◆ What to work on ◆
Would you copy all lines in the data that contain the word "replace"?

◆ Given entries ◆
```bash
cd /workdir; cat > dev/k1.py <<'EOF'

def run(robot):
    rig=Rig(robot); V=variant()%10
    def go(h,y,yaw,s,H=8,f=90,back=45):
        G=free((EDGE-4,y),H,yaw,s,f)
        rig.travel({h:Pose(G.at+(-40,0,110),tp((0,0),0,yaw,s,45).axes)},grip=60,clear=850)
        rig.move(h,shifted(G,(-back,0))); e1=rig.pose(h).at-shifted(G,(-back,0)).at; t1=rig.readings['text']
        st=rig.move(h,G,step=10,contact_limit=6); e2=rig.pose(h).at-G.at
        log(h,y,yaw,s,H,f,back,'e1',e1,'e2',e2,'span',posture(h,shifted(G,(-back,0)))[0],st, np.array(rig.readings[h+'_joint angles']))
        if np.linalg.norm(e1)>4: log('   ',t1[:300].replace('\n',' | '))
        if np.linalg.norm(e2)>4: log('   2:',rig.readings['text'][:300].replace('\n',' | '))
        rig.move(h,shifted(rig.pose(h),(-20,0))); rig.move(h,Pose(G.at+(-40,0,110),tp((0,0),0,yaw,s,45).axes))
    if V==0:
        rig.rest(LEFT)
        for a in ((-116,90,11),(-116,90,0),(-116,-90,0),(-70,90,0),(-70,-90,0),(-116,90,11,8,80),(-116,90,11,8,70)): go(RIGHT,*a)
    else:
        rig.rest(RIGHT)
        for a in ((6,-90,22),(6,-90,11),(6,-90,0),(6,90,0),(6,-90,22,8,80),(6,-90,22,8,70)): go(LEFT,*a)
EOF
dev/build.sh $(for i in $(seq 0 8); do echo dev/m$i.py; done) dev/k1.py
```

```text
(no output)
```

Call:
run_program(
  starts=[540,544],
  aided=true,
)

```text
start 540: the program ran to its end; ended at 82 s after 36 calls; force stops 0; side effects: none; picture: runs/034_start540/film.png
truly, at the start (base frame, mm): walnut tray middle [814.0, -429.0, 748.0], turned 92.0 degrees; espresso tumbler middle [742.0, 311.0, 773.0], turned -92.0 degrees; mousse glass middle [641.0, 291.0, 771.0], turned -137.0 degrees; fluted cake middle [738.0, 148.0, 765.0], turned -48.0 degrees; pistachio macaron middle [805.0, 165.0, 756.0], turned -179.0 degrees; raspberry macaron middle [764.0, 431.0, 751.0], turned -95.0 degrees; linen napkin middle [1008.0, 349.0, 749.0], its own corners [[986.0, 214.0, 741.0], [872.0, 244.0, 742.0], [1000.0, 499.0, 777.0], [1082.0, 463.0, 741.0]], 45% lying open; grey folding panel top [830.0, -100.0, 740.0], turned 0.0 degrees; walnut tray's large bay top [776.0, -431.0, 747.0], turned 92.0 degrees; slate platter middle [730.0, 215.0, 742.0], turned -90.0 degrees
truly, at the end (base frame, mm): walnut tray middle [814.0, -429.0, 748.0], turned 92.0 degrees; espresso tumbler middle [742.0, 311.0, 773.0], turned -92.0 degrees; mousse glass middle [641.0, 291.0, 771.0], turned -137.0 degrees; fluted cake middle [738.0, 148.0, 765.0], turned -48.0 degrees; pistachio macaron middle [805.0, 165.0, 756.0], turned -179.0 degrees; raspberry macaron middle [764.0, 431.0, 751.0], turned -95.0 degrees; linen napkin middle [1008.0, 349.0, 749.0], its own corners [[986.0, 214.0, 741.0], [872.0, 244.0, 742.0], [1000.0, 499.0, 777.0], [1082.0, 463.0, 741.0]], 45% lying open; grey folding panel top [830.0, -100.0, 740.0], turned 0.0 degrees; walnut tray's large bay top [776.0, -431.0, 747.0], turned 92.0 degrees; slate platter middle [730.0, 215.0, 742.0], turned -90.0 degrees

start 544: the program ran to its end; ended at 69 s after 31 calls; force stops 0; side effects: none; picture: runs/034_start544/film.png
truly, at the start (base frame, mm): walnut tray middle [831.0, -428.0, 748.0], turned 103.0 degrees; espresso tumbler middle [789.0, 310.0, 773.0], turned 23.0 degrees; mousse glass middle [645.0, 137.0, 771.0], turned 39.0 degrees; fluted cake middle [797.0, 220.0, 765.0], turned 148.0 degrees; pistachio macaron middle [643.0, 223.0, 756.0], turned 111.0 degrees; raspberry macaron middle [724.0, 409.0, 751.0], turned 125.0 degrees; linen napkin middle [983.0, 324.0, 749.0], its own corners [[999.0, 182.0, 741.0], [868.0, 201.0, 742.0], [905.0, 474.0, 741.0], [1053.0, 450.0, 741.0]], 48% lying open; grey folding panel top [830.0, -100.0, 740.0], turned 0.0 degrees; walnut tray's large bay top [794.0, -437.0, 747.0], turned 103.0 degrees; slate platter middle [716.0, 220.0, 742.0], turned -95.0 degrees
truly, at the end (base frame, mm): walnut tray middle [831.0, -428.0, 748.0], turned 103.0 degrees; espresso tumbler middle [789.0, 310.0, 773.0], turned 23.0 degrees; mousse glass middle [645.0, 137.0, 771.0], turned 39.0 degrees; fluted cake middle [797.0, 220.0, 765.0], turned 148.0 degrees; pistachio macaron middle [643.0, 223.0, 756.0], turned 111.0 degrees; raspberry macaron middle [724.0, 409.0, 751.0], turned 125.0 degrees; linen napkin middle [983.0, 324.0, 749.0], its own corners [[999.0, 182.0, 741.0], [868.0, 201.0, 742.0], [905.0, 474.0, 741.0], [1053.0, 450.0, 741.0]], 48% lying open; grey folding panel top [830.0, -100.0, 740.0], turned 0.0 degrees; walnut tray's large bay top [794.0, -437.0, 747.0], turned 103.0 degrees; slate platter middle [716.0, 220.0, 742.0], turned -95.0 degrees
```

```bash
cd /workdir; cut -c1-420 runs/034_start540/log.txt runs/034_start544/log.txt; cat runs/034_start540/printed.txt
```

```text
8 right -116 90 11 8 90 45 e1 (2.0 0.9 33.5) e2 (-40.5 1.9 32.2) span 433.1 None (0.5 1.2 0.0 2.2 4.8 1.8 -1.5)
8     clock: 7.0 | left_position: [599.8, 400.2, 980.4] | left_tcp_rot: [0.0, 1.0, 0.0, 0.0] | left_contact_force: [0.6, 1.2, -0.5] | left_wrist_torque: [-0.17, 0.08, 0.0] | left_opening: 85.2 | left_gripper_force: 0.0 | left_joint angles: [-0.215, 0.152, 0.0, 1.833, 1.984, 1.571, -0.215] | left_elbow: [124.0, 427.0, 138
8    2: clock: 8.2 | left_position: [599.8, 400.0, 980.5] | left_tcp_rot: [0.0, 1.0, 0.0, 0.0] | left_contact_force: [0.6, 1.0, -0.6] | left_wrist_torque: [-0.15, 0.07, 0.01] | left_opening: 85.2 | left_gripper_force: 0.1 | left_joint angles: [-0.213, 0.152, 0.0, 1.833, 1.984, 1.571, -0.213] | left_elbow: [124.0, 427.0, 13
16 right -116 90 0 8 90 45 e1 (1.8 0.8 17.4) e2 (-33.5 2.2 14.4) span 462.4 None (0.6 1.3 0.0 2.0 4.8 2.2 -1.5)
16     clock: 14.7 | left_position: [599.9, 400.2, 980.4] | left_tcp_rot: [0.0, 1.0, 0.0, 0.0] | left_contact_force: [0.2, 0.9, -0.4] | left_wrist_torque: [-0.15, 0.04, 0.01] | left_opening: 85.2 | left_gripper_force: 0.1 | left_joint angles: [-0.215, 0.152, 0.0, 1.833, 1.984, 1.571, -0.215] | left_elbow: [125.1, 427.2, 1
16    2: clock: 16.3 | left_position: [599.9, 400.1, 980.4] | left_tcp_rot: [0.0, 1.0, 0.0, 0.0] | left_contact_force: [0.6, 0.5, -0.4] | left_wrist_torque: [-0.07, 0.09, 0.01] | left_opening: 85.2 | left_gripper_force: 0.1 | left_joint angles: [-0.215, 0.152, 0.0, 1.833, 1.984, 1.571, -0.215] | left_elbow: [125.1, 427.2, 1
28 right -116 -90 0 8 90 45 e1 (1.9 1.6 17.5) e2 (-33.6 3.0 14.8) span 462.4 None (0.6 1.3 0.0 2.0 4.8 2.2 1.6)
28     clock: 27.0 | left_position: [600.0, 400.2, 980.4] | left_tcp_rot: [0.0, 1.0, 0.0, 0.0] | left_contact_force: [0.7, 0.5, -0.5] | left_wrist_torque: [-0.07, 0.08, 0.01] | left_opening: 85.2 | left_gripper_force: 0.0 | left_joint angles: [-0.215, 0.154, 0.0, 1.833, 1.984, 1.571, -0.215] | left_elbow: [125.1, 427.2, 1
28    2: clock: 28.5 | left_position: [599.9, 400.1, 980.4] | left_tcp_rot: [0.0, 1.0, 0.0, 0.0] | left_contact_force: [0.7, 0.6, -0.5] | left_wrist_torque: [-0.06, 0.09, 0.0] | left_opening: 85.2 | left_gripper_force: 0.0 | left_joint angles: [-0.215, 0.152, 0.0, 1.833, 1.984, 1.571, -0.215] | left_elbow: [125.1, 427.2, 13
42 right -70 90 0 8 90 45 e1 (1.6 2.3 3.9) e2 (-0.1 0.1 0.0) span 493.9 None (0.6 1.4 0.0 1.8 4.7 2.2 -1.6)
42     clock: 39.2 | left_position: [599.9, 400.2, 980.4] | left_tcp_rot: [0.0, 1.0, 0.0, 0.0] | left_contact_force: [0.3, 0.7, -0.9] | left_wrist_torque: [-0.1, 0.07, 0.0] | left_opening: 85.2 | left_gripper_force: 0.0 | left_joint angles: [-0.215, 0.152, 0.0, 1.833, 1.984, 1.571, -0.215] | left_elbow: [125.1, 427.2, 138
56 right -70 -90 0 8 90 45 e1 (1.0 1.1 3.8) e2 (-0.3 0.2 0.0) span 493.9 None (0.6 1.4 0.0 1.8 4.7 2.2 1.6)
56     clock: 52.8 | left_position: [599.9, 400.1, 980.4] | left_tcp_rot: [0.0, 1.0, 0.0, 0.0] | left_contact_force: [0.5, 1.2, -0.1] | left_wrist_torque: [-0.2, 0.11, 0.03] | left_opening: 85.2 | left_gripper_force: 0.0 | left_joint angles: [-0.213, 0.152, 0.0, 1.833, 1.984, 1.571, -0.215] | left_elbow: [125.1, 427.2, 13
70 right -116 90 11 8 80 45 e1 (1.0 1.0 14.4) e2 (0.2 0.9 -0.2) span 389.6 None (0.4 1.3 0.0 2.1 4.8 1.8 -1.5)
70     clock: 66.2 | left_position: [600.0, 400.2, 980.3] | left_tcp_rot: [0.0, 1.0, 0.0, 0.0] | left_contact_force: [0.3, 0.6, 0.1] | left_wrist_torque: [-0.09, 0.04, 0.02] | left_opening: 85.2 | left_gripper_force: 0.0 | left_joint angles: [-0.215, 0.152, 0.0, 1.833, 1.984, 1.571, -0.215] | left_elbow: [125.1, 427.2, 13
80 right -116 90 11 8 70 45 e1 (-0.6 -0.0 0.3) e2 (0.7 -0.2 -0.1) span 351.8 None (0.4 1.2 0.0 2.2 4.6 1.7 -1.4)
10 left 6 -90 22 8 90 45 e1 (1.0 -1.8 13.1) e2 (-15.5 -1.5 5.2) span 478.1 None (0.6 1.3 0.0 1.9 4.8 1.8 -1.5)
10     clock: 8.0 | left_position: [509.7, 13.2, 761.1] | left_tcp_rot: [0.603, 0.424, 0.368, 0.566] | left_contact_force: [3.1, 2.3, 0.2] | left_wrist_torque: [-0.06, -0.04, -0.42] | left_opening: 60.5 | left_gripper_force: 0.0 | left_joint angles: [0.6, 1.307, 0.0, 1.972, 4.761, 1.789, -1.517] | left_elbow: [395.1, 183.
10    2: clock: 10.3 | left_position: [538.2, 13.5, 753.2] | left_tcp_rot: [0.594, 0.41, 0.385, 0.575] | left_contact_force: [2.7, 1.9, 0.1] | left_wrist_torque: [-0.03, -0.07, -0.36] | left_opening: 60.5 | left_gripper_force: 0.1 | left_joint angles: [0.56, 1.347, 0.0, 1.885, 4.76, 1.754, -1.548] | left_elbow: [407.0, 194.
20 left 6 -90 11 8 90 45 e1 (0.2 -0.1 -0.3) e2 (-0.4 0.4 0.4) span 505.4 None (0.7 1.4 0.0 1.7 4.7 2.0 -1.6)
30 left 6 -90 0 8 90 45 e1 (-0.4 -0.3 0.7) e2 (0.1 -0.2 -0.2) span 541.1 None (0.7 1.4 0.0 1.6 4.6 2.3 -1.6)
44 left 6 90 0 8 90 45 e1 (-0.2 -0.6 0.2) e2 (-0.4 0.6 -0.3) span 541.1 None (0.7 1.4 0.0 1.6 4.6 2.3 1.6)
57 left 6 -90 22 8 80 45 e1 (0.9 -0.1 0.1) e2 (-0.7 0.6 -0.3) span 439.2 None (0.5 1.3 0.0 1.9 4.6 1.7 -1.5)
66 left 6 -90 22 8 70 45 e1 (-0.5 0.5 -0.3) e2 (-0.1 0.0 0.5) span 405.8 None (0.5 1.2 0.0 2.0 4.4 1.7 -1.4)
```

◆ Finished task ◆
        if np.linalg.norm(e1)>4: log('   ',t1[:300].replace('\n',' | '))
        if np.linalg.norm(e2)>4: log('   2:',rig.readings['text'][:300].replace('\n',' | '))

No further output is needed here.